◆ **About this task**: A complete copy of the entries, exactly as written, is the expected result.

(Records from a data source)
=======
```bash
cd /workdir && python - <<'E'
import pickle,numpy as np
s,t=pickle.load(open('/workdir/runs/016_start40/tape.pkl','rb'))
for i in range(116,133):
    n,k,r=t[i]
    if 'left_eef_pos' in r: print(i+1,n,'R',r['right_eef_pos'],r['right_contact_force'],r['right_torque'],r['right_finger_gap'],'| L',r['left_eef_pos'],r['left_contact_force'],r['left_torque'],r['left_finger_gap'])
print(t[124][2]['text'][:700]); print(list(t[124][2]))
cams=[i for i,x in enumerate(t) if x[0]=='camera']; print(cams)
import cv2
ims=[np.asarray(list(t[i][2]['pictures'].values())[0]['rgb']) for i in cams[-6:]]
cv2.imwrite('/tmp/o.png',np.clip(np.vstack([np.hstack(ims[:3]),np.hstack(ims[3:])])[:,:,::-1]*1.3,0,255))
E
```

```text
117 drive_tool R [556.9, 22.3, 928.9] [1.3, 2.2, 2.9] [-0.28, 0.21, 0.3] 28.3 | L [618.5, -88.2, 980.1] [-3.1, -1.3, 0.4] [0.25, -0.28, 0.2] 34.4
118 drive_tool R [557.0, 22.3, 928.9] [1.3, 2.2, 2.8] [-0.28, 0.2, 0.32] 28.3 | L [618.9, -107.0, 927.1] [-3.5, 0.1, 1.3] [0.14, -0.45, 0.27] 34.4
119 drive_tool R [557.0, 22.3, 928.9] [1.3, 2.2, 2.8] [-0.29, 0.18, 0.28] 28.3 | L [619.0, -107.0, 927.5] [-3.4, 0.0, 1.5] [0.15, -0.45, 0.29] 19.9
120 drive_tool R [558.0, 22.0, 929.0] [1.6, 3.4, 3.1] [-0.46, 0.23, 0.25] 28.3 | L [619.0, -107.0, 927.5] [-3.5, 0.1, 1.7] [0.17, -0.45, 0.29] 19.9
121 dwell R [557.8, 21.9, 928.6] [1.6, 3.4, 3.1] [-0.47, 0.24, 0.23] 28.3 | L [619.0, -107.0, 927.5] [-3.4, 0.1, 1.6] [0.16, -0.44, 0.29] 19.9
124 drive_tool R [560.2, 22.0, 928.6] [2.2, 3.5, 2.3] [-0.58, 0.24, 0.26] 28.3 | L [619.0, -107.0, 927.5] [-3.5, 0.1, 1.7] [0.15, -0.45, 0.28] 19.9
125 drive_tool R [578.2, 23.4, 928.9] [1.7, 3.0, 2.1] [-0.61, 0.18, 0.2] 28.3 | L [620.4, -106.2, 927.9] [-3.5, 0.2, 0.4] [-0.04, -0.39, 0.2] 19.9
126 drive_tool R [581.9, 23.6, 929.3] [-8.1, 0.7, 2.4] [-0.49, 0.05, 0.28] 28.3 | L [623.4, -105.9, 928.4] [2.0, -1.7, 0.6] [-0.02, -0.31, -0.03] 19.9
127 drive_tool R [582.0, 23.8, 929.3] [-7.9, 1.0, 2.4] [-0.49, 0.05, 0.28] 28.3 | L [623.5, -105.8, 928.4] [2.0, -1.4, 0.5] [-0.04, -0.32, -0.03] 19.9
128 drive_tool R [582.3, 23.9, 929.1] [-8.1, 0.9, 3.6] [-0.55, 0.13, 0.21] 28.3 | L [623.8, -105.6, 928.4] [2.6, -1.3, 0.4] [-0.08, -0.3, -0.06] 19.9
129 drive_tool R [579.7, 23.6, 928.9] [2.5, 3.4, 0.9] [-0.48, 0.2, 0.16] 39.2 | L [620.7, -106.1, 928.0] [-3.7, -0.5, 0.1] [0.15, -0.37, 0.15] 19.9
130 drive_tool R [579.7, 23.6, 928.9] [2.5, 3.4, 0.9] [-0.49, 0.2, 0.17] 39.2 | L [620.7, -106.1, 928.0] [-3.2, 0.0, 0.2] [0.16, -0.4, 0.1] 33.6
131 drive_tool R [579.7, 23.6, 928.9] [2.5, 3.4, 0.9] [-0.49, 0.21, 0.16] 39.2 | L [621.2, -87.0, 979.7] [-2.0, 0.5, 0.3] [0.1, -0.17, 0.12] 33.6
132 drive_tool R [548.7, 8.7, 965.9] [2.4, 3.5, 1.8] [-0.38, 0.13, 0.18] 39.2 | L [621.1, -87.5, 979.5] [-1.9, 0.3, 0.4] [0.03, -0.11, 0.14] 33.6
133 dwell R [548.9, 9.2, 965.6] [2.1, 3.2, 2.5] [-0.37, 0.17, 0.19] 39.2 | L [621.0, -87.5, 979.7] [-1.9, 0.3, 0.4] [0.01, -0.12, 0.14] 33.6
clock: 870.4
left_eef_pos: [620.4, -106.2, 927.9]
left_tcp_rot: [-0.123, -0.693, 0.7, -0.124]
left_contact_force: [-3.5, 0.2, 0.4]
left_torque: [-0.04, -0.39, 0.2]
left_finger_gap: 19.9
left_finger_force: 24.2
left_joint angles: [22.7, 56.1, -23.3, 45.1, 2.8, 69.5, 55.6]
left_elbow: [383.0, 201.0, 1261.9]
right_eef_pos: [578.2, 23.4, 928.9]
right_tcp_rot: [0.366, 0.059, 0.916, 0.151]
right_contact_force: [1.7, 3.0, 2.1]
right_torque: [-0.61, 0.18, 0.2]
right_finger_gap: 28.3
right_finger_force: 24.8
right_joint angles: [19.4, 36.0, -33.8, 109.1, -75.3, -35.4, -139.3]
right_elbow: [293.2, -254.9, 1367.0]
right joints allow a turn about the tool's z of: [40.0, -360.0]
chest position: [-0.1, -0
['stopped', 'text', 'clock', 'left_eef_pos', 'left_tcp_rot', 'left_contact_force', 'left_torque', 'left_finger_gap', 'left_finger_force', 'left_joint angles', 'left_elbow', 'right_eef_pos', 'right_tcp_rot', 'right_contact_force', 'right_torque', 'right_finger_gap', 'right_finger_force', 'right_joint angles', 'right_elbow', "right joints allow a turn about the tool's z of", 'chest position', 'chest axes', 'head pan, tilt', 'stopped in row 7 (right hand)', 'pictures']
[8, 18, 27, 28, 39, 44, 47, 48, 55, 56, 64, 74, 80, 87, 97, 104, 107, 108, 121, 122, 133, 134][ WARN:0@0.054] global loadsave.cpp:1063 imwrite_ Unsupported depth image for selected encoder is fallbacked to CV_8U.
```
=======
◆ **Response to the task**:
```bash
cd /workdir && python - <<'E'
import pickle,numpy as np
s,t=pickle.load(open('/workdir/runs/016_start40/tape.pkl','rb'))
for i in range(116,133):
    n,k,r=t[i]
    if 'left_eef_pos' in r: print(i+1,n,'R',r['right_eef_pos'],r['right_contact_force'],r['right_torque'],r['right_finger_gap'],'| L',r['left_eef_pos'],r['left_contact_force'],r['left_torque'],r['left_finger_gap'])
print(t[124][2]['text'][:700]); print(list(t[124][2]))
cams=[i for i,x in enumerate(t) if x[0]=='camera']; print(cams)
import cv2
ims=[np.asarray(list(t[i][2]['pictures'].values())[0]['rgb']) for i in cams[-6:]]
cv2.imwrite('/tmp/o.png',np.clip(np.vstack([np.hstack(ims[:3]),np.hstack(ims[3:])])[:,:,::-1]*1.3,0,255))
E
```

```text
117 drive_tool R [556.9, 22.3, 928.9] [1.3, 2.2, 2.9] [-0.28, 0.21, 0.3] 28.3 | L [618.5, -88.2, 980.1] [-3.1, -1.3, 0.4] [0.25, -0.28, 0.2] 34.4
118 drive_tool R [557.0, 22.3, 928.9] [1.3, 2.2, 2.8] [-0.28, 0.2, 0.32] 28.3 | L [618.9, -107.0, 927.1] [-3.5, 0.1, 1.3] [0.14, -0.45, 0.27] 34.4
119 drive_tool R [557.0, 22.3, 928.9] [1.3, 2.2, 2.8] [-0.29, 0.18, 0.28] 28.3 | L [619.0, -107.0, 927.5] [-3.4, 0.0, 1.5] [0.15, -0.45, 0.29] 19.9
120 drive_tool R [558.0, 22.0, 929.0] [1.6, 3.4, 3.1] [-0.46, 0.23, 0.25] 28.3 | L [619.0, -107.0, 927.5] [-3.5, 0.1, 1.7] [0.17, -0.45, 0.29] 19.9
121 dwell R [557.8, 21.9, 928.6] [1.6, 3.4, 3.1] [-0.47, 0.24, 0.23] 28.3 | L [619.0, -107.0, 927.5] [-3.4, 0.1, 1.6] [0.16, -0.44, 0.29] 19.9
124 drive_tool R [560.2, 22.0, 928.6] [2.2, 3.5, 2.3] [-0.58, 0.24, 0.26] 28.3 | L [619.0, -107.0, 927.5] [-3.5, 0.1, 1.7] [0.15, -0.45, 0.28] 19.9
125 drive_tool R [578.2, 23.4, 928.9] [1.7, 3.0, 2.1] [-0.61, 0.18, 0.2] 28.3 | L [620.4, -106.2, 927.9] [-3.5, 0.2, 0.4] [-0.04, -0.39, 0.2] 19.9
126 drive_tool R [581.9, 23.6, 929.3] [-8.1, 0.7, 2.4] [-0.49, 0.05, 0.28] 28.3 | L [623.4, -105.9, 928.4] [2.0, -1.7, 0.6] [-0.02, -0.31, -0.03] 19.9
127 drive_tool R [582.0, 23.8, 929.3] [-7.9, 1.0, 2.4] [-0.49, 0.05, 0.28] 28.3 | L [623.5, -105.8, 928.4] [2.0, -1.4, 0.5] [-0.04, -0.32, -0.03] 19.9
128 drive_tool R [582.3, 23.9, 929.1] [-8.1, 0.9, 3.6] [-0.55, 0.13, 0.21] 28.3 | L [623.8, -105.6, 928.4] [2.6, -1.3, 0.4] [-0.08, -0.3, -0.06] 19.9
129 drive_tool R [579.7, 23.6, 928.9] [2.5, 3.4, 0.9] [-0.48, 0.2, 0.16] 39.2 | L [620.7, -106.1, 928.0] [-3.7, -0.5, 0.1] [0.15, -0.37, 0.15] 19.9
130 drive_tool R [579.7, 23.6, 928.9] [2.5, 3.4, 0.9] [-0.49, 0.2, 0.17] 39.2 | L [620.7, -106.1, 928.0] [-3.2, 0.0, 0.2] [0.16, -0.4, 0.1] 33.6
131 drive_tool R [579.7, 23.6, 928.9] [2.5, 3.4, 0.9] [-0.49, 0.21, 0.16] 39.2 | L [621.2, -87.0, 979.7] [-2.0, 0.5, 0.3] [0.1, -0.17, 0.12] 33.6
132 drive_tool R [548.7, 8.7, 965.9] [2.4, 3.5, 1.8] [-0.38, 0.13, 0.18] 39.2 | L [621.1, -87.5, 979.5] [-1.9, 0.3, 0.4] [0.03, -0.11, 0.14] 33.6
133 dwell R [548.9, 9.2, 965.6] [2.1, 3.2, 2.5] [-0.37, 0.17, 0.19] 39.2 | L [621.0, -87.5, 979.7] [-1.9, 0.3, 0.4] [0.01, -0.12, 0.14] 33.6
clock: 870.4
left_eef_pos: [620.4, -106.2, 927.9]
left_tcp_rot: [-0.123, -0.693, 0.7, -0.124]
left_contact_force: [-3.5, 0.2, 0.4]
left_torque: [-0.04, -0.39, 0.2]
left_finger_gap: 19.9
left_finger_force: 24.2
left_joint angles: [22.7, 56.1, -23.3, 45.1, 2.8, 69.5, 55.6]
left_elbow: [383.0, 201.0, 1261.9]
right_eef_pos: [578.2, 23.4, 928.9]
right_tcp_rot: [0.366, 0.059, 0.916, 0.151]
right_contact_force: [1.7, 3.0, 2.1]
right_torque: [-0.61, 0.18, 0.2]
right_finger_gap: 28.3
right_finger_force: 24.8
right_joint angles: [19.4, 36.0, -33.8, 109.1, -75.3, -35.4, -139.3]
right_elbow: [293.2, -254.9, 1367.0]
right joints allow a turn about the tool's z of: [40.0, -360.0]
chest position: [-0.1, -0
['stopped', 'text', 'clock', 'left_eef_pos', 'left_tcp_rot', 'left_contact_force', 'left_torque', 'left_finger_gap', 'left_finger_force', 'left_joint angles', 'left_elbow', 'right_eef_pos', 'right_tcp_rot', 'right_contact_force', 'right_torque', 'right_finger_gap', 'right_finger_force', 'right_joint angles', 'right_elbow', "right joints allow a turn about the tool's z of", 'chest position', 'chest axes', 'head pan, tilt', 'stopped in row 7 (right hand)', 'pictures']
[8, 18, 27, 28, 39, 44, 47, 48, 55, 56, 64, 74, 80, 87, 97, 104, 107, 108, 121, 122, 133, 134][ WARN:0@0.054] global loadsave.cpp:1063 imwrite_ Unsupported depth image for selected encoder is fallbacked to CV_8U.
```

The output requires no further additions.